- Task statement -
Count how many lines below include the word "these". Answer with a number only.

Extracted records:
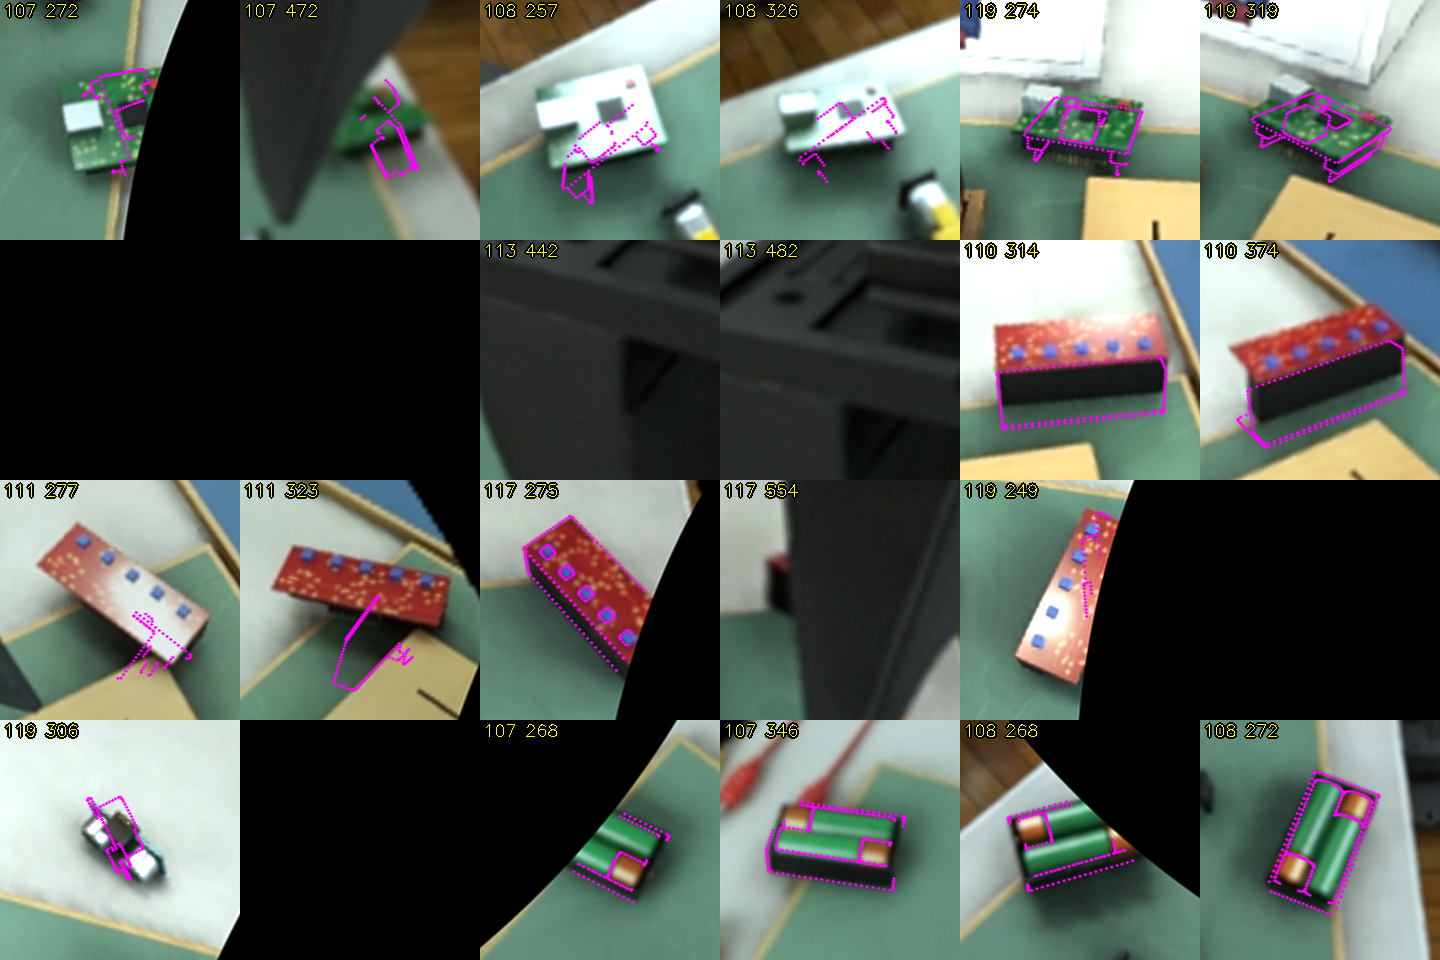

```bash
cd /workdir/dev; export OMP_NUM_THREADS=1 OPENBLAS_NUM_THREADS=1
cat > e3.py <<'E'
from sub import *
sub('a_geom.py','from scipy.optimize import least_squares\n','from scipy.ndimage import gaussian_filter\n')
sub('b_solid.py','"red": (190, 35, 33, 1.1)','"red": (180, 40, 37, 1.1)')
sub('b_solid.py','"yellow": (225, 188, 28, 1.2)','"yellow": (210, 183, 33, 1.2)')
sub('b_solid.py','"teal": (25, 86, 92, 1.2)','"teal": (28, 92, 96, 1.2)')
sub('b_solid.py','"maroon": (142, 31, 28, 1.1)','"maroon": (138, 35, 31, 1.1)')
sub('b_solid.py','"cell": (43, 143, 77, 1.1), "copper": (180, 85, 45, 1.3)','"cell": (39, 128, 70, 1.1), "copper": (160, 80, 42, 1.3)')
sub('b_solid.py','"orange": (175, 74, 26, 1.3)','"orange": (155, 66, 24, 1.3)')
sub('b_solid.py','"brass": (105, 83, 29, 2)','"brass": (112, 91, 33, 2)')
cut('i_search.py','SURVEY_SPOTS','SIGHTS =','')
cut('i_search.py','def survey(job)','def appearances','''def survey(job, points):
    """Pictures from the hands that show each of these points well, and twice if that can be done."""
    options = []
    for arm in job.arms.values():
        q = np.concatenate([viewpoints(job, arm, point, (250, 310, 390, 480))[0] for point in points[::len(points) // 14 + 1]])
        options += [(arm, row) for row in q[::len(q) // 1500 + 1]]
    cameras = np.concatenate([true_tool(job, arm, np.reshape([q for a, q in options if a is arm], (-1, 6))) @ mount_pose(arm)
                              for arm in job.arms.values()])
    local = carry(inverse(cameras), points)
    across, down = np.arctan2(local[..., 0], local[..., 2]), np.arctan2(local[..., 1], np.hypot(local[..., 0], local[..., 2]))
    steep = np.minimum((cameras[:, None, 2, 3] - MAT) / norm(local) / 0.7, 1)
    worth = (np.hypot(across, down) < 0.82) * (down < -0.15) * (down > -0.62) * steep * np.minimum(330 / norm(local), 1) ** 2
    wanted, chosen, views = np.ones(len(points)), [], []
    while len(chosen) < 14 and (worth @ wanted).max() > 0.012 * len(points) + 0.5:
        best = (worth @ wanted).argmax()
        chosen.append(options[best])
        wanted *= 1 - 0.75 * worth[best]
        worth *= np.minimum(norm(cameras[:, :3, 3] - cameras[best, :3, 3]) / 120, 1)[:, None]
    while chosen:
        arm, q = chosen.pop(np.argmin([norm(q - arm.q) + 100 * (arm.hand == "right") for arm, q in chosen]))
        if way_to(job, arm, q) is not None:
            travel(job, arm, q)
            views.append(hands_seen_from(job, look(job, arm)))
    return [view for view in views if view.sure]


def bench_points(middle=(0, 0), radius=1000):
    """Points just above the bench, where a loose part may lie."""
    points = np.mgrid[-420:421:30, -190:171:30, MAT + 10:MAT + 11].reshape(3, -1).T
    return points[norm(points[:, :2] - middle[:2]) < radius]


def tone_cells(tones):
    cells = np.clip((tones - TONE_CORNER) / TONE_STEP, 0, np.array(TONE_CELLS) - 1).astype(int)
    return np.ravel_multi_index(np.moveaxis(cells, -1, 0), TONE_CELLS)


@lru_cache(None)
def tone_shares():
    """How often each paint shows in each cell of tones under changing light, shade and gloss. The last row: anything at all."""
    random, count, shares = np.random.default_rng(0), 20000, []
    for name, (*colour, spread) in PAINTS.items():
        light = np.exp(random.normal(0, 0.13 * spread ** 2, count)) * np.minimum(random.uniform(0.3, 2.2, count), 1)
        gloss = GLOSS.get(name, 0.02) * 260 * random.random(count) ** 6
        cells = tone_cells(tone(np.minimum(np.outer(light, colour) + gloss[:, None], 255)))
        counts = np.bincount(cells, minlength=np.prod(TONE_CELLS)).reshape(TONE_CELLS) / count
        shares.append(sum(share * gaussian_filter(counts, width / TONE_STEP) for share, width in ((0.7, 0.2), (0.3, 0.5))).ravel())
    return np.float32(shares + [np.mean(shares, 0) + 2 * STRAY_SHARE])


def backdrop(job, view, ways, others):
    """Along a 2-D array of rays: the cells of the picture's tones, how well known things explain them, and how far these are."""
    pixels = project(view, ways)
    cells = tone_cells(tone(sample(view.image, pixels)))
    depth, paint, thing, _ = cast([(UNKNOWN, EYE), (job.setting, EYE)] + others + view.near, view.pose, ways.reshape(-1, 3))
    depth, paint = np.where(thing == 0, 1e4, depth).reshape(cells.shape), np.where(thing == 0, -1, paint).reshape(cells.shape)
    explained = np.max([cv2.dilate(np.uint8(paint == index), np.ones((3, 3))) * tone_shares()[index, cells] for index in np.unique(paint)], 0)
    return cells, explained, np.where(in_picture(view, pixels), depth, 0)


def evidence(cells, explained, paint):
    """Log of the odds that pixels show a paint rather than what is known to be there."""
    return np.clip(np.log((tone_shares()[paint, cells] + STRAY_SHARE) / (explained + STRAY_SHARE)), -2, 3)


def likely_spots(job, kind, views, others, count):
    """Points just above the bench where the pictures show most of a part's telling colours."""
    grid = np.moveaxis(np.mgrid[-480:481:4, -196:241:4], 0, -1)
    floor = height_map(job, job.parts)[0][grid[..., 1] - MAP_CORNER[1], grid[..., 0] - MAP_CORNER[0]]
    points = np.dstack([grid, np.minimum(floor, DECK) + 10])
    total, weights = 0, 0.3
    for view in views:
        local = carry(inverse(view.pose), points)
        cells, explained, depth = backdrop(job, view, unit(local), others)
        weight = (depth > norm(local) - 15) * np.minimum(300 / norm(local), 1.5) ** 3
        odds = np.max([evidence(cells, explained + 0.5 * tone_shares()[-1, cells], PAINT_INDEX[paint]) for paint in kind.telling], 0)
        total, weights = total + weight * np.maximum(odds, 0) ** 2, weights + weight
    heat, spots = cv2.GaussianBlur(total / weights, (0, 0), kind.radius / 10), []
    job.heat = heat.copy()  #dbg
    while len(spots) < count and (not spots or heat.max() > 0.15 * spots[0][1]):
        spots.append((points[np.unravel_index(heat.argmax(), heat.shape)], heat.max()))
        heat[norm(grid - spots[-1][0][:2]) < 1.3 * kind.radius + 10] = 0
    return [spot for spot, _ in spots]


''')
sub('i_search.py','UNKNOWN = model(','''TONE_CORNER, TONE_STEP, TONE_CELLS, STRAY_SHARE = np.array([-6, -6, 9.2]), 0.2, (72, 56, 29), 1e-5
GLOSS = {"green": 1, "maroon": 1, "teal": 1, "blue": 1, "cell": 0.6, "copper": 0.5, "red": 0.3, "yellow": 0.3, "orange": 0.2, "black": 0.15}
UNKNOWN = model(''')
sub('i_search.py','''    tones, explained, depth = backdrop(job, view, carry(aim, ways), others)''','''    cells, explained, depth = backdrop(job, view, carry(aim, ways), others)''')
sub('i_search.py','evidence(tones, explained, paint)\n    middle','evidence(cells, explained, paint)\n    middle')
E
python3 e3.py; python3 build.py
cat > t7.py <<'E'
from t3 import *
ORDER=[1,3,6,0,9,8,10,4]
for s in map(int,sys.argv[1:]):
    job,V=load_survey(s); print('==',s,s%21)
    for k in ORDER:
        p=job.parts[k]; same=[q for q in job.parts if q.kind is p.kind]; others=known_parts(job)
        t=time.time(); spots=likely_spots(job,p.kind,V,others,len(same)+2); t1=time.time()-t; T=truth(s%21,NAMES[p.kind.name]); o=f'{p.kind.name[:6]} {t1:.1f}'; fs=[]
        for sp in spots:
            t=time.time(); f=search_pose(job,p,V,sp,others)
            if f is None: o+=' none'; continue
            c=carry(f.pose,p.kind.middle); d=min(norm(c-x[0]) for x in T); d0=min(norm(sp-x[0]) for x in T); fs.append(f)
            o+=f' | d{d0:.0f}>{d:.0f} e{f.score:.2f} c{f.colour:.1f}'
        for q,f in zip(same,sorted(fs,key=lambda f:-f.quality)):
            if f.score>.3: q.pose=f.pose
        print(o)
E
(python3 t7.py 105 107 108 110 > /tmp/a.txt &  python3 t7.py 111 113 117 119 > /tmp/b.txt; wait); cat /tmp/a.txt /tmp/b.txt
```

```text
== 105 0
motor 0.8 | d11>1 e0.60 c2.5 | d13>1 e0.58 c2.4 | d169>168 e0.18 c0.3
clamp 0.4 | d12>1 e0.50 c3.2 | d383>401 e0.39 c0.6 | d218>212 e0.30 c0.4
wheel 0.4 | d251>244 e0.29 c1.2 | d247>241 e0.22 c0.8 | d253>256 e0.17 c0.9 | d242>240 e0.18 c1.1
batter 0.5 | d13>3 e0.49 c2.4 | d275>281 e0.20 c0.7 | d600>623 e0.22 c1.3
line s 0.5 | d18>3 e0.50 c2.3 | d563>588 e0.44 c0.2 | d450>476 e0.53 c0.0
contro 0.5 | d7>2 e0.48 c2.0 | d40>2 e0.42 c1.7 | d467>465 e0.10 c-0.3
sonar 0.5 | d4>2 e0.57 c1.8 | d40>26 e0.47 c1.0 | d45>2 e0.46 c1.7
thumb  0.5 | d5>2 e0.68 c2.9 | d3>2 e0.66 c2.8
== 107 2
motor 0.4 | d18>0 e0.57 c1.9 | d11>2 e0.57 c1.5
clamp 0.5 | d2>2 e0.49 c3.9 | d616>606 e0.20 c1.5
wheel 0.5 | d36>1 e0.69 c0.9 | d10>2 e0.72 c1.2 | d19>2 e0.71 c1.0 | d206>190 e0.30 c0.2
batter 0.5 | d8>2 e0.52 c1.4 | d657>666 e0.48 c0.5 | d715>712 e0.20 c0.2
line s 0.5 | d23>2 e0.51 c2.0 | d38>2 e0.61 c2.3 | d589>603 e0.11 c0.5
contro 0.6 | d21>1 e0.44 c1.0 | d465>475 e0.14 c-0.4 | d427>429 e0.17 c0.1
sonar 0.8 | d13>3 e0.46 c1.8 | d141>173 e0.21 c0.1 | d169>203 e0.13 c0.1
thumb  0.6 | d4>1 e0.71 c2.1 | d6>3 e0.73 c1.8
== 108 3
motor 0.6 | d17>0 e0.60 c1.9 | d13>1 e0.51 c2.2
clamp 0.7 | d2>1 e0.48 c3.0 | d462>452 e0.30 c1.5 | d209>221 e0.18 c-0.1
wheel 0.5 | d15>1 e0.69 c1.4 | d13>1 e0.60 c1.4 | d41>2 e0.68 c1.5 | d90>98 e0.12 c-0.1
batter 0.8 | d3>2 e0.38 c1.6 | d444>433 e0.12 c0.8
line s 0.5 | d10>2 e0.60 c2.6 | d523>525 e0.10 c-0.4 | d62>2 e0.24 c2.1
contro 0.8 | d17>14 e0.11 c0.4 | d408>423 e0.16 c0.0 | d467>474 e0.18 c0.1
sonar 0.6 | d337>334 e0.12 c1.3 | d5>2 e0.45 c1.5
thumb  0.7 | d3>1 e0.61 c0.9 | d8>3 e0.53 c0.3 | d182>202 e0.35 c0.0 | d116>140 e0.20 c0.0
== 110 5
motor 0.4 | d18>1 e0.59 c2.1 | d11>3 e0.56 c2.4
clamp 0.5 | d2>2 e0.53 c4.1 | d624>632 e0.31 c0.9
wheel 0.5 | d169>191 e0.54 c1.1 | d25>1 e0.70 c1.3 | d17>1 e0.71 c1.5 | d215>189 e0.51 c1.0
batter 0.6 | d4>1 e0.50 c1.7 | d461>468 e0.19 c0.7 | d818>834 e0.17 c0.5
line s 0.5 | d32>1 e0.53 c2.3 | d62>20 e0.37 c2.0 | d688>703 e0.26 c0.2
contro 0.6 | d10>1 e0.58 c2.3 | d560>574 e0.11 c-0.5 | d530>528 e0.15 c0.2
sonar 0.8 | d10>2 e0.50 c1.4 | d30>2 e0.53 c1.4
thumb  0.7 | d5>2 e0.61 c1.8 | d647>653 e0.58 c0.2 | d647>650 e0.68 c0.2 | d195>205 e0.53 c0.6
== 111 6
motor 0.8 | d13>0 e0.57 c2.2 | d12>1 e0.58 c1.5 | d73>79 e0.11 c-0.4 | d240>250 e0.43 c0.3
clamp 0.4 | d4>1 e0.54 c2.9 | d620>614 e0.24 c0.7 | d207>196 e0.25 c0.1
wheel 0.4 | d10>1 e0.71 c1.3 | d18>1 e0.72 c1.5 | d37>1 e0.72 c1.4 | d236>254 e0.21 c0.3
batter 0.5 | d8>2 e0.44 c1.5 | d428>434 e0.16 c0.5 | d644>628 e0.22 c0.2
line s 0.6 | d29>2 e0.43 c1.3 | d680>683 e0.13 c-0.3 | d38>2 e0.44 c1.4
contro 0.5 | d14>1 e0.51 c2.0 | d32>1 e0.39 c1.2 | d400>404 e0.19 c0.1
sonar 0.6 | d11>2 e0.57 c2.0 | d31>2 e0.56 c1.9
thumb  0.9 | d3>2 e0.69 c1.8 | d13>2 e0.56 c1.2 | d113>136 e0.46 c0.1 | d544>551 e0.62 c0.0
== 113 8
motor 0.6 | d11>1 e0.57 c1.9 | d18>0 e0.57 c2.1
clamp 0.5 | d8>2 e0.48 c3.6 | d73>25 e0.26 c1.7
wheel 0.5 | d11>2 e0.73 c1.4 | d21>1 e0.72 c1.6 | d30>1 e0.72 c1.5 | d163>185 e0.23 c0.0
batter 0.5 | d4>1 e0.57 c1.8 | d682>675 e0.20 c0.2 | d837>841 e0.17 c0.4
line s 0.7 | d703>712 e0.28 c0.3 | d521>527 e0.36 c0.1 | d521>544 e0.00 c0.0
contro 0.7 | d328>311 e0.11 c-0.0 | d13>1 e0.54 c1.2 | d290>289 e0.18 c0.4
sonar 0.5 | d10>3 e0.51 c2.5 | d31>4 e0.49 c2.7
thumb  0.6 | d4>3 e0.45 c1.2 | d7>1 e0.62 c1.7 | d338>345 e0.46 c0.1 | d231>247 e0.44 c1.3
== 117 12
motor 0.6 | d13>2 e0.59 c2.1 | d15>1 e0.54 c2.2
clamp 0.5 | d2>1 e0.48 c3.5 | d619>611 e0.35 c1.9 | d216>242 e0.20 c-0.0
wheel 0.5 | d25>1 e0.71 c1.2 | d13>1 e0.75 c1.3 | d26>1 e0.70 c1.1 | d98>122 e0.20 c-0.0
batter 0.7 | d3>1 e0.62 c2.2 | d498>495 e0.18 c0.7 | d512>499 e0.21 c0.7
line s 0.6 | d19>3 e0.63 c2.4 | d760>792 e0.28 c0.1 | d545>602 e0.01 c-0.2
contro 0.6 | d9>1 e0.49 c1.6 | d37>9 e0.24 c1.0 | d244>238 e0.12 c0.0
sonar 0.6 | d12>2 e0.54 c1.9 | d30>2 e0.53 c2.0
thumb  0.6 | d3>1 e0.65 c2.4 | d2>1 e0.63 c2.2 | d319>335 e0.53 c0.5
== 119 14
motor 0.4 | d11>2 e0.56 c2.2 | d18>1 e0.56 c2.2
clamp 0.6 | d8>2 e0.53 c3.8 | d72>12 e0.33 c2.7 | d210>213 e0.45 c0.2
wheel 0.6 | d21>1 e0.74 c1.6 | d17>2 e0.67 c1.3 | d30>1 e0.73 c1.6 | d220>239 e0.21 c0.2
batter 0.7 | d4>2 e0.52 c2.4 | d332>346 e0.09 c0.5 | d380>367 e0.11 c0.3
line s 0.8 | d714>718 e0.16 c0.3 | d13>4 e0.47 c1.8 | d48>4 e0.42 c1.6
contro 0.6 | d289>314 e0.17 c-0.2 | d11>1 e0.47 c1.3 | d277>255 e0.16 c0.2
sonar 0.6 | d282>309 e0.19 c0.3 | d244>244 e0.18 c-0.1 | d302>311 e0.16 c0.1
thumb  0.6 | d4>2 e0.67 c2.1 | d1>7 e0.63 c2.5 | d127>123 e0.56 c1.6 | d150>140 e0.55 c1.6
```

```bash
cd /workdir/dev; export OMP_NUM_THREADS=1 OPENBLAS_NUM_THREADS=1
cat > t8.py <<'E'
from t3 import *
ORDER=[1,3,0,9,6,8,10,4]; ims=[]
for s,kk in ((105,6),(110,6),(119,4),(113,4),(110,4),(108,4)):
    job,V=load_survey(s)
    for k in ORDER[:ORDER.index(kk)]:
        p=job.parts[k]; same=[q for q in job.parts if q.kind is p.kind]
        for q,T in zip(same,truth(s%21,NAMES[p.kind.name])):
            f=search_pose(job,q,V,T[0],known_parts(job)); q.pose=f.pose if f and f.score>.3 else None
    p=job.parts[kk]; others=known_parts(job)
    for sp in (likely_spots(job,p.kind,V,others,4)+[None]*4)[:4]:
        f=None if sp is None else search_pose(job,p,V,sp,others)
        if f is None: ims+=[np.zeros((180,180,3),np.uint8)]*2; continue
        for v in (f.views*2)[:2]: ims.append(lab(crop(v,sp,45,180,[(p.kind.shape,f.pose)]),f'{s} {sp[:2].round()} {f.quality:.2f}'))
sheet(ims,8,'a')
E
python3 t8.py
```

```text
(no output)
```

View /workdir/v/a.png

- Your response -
2